Larger Font   Reset Font Size   Smaller Font  

  Music pounded through the walls. A television played somewhere. Muted voices carried on conversation. Counting the sentry and allowing for error, I put the occupancy of the house at somewhere between four and eight.

  I initiated an inverted glide downward, fingers touching both walls. At the bottom, I hooked my hands on the top of the door jamb and pulled myself down for a look.

  A girl in nothing but pink panties looked directly back up at me. Every muscle in my body tightened. She padded toward me, jiggling. I pushed myself back and spread my arms for purchase on the walls of the stairwell. Once I had a grip, I pushed up as hard as I could, pressing myself against the angled ceiling. She entered the stairwell and climbed the steps. Thankfully, she was petite. Her head cleared my body by a couple inches. She climbed the stairs and turned down the hallway, cooing a greeting at the sentry in the plastic chair. I checked again, then pulled myself into an open foyer. I rose to the safety of a tall ceiling.

  The television played in a sitting room to the left of the front door. I saw the back of a shabby leather couch with someone sitting on it. Music came from what must be the kitchen, opposite the front door and to the right of the stairwell. I maneuvered for a look.

  Two men sat at a scarred Formica table. Small piles of cash were spread between them. One of the two men counted from a wad of bills in one hand, slapping them onto the table. The other sat watching, sipping from a long straw driven into a tall brown bottle of beer. The first man finished counting, scooped up the pile and rolled it into a cylinder, binding it with a rubber band. It joined a stack of cash cylinders.

  Exactly what I was looking for.

  I worked up a vector into the kitchen and pushed off. A ceiling fan spun lazily over the table. It posed a problem. I couldn’t get into position directly over the counting operation.

  The men sat adjacent to each other, one facing the entrance to the kitchen, the other with his chair turned, facing his colleague with his back to the door. Two additional chairs remained vacant. I lowered my legs and prepared to push down from the ceiling to take up a standing position behind one of the empty chairs.

  A phone rang.

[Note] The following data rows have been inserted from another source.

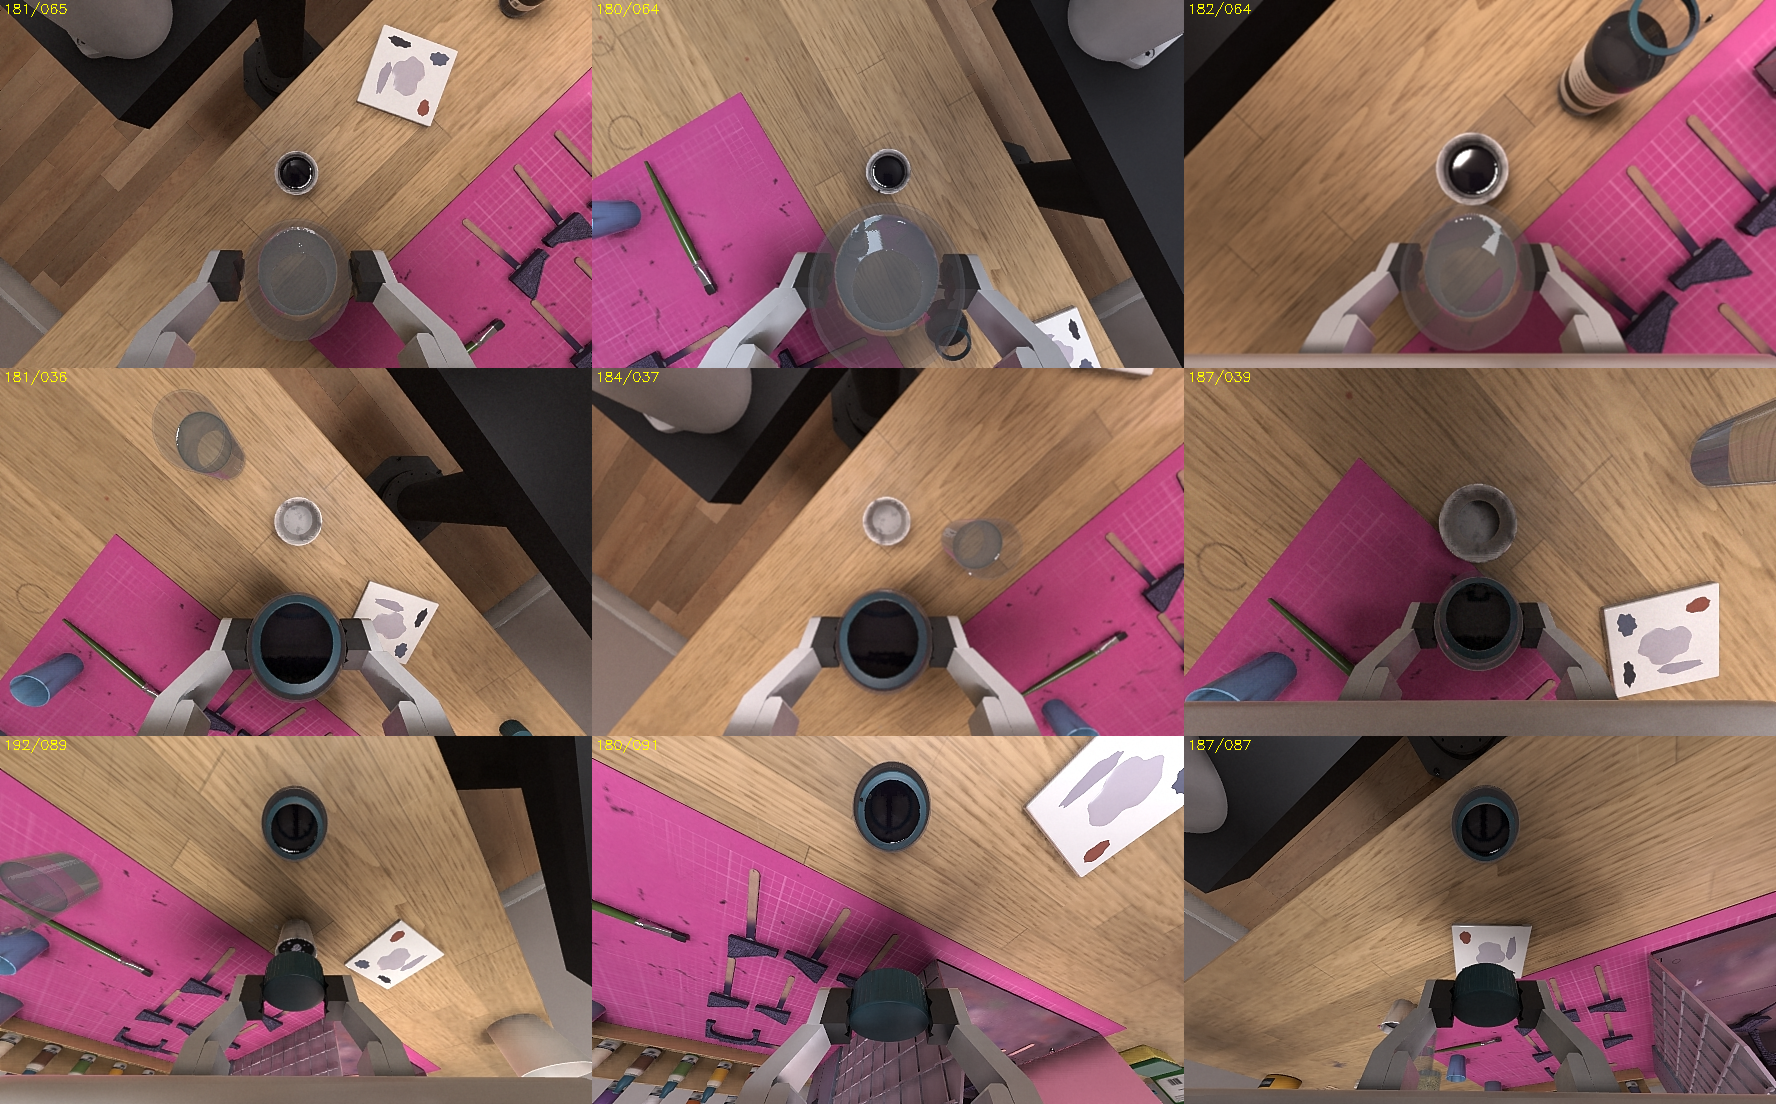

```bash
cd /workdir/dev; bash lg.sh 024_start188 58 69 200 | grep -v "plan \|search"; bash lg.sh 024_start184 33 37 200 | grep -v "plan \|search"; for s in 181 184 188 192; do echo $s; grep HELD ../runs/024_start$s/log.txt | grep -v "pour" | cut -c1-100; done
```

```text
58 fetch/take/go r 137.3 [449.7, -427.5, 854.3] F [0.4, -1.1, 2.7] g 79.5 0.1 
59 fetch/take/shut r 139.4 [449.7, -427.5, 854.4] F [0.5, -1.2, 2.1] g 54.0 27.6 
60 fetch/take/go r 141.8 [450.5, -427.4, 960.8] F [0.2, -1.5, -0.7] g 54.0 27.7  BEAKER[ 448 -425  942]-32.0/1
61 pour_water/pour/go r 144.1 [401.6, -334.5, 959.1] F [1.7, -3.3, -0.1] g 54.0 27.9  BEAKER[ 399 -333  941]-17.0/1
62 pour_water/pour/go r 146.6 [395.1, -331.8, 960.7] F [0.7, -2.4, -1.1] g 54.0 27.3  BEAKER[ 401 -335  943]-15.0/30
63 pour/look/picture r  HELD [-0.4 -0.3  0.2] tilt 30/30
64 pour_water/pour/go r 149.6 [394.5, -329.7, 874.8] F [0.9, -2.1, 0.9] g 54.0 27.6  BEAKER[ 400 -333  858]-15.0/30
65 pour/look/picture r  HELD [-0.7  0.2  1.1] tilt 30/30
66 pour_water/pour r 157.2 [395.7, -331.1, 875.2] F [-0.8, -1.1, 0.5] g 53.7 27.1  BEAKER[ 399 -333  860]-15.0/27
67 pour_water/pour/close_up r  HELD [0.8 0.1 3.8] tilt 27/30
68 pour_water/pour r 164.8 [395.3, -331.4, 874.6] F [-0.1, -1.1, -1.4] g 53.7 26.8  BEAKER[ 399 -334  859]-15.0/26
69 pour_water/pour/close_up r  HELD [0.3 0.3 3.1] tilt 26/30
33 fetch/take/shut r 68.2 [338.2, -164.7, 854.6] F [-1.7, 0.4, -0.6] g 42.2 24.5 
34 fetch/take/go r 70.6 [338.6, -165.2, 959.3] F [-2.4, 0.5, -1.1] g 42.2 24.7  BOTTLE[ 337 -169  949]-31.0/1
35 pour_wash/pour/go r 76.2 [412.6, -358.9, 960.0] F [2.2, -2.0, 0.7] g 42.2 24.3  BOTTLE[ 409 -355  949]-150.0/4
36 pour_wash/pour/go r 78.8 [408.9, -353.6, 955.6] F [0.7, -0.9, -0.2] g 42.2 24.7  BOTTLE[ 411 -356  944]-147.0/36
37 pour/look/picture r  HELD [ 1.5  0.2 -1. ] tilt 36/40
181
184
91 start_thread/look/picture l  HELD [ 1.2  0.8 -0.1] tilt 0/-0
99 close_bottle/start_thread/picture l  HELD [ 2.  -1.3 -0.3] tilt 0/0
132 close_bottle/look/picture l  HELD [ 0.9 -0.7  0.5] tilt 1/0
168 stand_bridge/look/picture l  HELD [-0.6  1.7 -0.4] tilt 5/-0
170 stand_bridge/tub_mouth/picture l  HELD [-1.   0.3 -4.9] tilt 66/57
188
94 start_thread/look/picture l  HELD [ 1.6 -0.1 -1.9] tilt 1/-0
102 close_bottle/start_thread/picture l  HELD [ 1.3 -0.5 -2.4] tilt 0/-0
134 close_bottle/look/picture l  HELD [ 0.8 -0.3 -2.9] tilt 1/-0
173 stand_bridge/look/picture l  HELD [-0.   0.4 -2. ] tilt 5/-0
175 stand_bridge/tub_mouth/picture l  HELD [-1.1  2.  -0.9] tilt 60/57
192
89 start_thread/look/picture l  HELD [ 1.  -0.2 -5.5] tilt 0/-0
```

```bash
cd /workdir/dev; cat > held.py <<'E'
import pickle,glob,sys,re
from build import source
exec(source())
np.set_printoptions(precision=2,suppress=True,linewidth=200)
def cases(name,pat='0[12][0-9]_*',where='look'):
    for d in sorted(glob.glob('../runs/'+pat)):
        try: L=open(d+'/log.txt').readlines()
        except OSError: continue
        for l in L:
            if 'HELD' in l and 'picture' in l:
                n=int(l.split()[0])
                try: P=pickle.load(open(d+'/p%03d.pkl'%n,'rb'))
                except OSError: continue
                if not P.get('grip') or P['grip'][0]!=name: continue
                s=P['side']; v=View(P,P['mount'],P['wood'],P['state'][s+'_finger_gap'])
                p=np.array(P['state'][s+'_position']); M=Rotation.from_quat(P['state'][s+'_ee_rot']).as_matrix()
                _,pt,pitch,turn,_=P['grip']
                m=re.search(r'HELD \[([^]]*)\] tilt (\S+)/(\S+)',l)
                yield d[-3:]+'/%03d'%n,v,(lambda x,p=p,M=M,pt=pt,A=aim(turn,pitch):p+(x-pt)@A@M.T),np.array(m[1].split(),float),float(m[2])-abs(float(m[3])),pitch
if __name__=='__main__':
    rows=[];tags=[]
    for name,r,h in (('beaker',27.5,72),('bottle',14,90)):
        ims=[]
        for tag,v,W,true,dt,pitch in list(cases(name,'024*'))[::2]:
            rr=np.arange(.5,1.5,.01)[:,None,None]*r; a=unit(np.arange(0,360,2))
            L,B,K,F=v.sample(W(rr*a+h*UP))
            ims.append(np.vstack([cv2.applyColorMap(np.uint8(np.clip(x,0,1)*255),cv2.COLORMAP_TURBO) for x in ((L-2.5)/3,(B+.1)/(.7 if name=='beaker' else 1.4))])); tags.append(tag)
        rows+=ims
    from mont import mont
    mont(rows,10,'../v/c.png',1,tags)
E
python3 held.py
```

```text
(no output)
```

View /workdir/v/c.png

The man not counting fished it out of his shirt pocket. He poked it, held it to his ear, listened, and poked it off, then shoved it back in his pants pocket.

  “He’s here.” He stood up abruptly and walked to the front door. After a moment, he opened it.

  The one doing the counting hurried his process, produced another pile of bills, rolled them into a cylinder and put it with the others. I got the feeling he was supposed to have already finished this job. I also got a panicked feeling that if someone had come to collect, my idea would fail.

  Two new actors entered the stage through the front door. Both were heavily tattooed. Neither looked friendly. One carried a satchel. They offered no chit-chat. The larger of the two, the one without the satchel, took up station by the front door. He observed the room from behind cheap sunglasses. Security. The other went straight for the table where Counting Man hurried to roll up another stack.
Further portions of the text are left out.